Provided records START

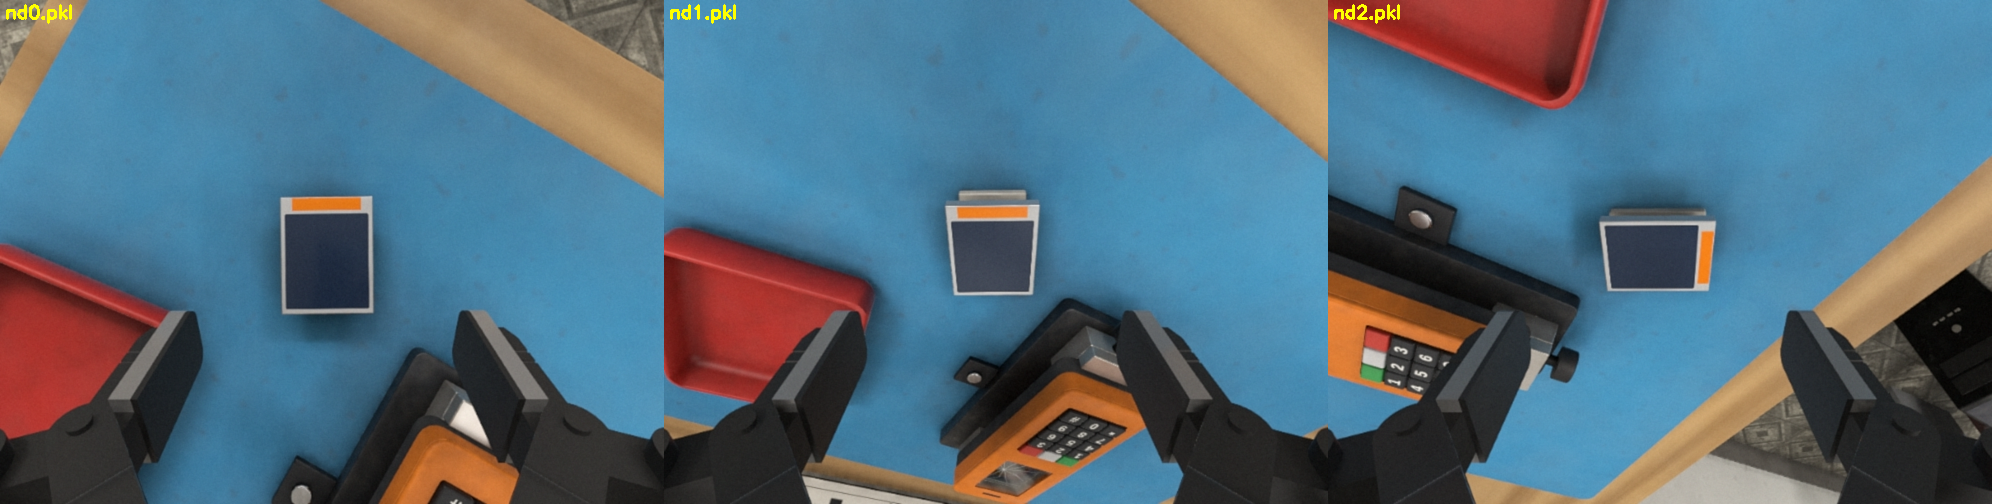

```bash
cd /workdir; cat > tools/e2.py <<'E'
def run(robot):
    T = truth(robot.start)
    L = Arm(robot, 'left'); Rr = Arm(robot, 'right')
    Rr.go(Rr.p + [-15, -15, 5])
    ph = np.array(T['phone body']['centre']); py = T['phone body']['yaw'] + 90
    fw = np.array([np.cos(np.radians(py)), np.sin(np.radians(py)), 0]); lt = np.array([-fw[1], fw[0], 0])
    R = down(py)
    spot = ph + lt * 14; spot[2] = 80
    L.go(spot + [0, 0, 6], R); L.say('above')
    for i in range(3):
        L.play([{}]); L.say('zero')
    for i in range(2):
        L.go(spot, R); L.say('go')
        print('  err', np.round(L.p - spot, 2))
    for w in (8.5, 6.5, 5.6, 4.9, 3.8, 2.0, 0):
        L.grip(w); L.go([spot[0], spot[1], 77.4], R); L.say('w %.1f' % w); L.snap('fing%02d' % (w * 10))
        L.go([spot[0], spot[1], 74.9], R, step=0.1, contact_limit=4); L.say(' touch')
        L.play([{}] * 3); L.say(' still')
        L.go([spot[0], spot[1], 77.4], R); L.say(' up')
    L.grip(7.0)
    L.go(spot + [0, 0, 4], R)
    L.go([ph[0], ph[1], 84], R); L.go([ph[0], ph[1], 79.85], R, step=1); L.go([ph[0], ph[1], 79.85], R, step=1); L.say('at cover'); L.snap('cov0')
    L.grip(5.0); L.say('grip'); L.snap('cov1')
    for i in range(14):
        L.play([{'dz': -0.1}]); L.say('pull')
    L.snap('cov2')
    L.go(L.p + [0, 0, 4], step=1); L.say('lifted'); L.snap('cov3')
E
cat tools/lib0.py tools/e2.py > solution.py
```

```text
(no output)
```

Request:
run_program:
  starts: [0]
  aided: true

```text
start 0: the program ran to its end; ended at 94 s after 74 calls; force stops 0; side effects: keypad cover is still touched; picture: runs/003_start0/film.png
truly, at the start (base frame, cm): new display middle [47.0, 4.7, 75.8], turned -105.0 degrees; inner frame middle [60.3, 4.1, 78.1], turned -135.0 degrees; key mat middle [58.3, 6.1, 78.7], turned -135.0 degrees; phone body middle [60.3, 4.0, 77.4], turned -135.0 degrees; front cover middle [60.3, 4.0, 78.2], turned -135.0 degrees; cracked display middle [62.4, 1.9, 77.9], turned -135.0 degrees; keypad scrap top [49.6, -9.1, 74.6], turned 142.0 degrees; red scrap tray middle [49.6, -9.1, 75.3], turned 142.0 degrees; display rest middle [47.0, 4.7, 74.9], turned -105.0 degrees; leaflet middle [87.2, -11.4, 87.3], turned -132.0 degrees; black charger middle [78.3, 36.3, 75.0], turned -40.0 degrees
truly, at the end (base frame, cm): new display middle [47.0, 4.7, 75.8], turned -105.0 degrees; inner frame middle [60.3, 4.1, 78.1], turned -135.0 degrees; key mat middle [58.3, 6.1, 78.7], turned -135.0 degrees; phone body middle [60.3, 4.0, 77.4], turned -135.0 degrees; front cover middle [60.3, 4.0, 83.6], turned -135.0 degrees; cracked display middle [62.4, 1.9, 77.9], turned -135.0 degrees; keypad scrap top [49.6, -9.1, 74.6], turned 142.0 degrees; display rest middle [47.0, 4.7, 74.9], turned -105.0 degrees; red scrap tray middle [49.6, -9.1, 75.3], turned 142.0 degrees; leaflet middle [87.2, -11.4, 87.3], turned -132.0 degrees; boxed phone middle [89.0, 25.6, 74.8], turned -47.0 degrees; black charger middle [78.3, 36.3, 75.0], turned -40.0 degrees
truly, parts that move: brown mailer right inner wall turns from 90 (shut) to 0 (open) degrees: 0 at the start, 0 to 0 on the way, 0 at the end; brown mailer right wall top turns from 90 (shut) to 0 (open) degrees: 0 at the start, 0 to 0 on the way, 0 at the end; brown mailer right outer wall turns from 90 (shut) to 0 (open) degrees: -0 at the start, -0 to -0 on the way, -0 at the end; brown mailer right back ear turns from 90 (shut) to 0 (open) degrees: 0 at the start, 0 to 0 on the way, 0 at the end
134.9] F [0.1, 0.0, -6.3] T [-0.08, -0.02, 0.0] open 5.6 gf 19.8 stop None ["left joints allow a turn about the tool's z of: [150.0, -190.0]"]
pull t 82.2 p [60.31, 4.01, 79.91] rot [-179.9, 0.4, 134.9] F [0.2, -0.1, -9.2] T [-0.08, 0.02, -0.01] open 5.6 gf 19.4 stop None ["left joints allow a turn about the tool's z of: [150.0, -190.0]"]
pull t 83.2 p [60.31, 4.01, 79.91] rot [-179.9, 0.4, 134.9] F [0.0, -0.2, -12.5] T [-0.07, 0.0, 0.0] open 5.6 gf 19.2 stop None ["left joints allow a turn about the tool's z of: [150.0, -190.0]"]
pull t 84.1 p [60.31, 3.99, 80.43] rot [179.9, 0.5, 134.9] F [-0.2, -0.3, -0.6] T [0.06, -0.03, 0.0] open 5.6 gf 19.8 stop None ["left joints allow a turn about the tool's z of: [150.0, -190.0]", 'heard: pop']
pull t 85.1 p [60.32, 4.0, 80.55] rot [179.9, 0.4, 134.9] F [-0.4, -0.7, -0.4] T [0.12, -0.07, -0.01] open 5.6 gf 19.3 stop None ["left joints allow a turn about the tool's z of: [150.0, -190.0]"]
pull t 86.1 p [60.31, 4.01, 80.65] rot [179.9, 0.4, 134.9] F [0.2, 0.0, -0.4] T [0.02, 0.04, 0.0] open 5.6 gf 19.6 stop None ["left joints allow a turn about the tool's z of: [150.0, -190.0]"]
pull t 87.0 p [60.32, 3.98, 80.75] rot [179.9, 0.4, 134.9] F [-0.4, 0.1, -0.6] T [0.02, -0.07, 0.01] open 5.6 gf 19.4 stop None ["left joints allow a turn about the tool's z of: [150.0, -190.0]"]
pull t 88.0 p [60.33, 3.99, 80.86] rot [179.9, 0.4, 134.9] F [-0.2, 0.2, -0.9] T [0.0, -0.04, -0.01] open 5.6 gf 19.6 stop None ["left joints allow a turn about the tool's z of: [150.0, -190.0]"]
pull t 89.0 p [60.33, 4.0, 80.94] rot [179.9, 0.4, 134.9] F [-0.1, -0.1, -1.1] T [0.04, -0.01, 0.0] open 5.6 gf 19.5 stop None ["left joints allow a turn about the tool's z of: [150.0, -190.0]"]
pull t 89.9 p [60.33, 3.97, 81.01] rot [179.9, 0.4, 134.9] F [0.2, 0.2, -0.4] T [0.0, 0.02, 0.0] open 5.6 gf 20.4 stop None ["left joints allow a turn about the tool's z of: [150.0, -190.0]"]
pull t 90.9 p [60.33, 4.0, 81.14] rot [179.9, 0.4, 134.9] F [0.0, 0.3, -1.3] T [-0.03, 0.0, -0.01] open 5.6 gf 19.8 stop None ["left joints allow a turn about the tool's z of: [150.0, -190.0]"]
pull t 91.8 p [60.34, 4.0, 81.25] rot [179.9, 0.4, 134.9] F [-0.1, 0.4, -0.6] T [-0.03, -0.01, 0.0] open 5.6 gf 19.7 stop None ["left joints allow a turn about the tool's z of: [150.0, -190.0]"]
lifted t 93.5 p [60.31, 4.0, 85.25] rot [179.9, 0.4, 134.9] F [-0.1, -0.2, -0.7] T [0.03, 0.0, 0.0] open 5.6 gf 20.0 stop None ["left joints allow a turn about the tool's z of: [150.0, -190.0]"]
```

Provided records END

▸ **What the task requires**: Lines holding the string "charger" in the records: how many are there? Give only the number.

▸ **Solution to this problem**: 2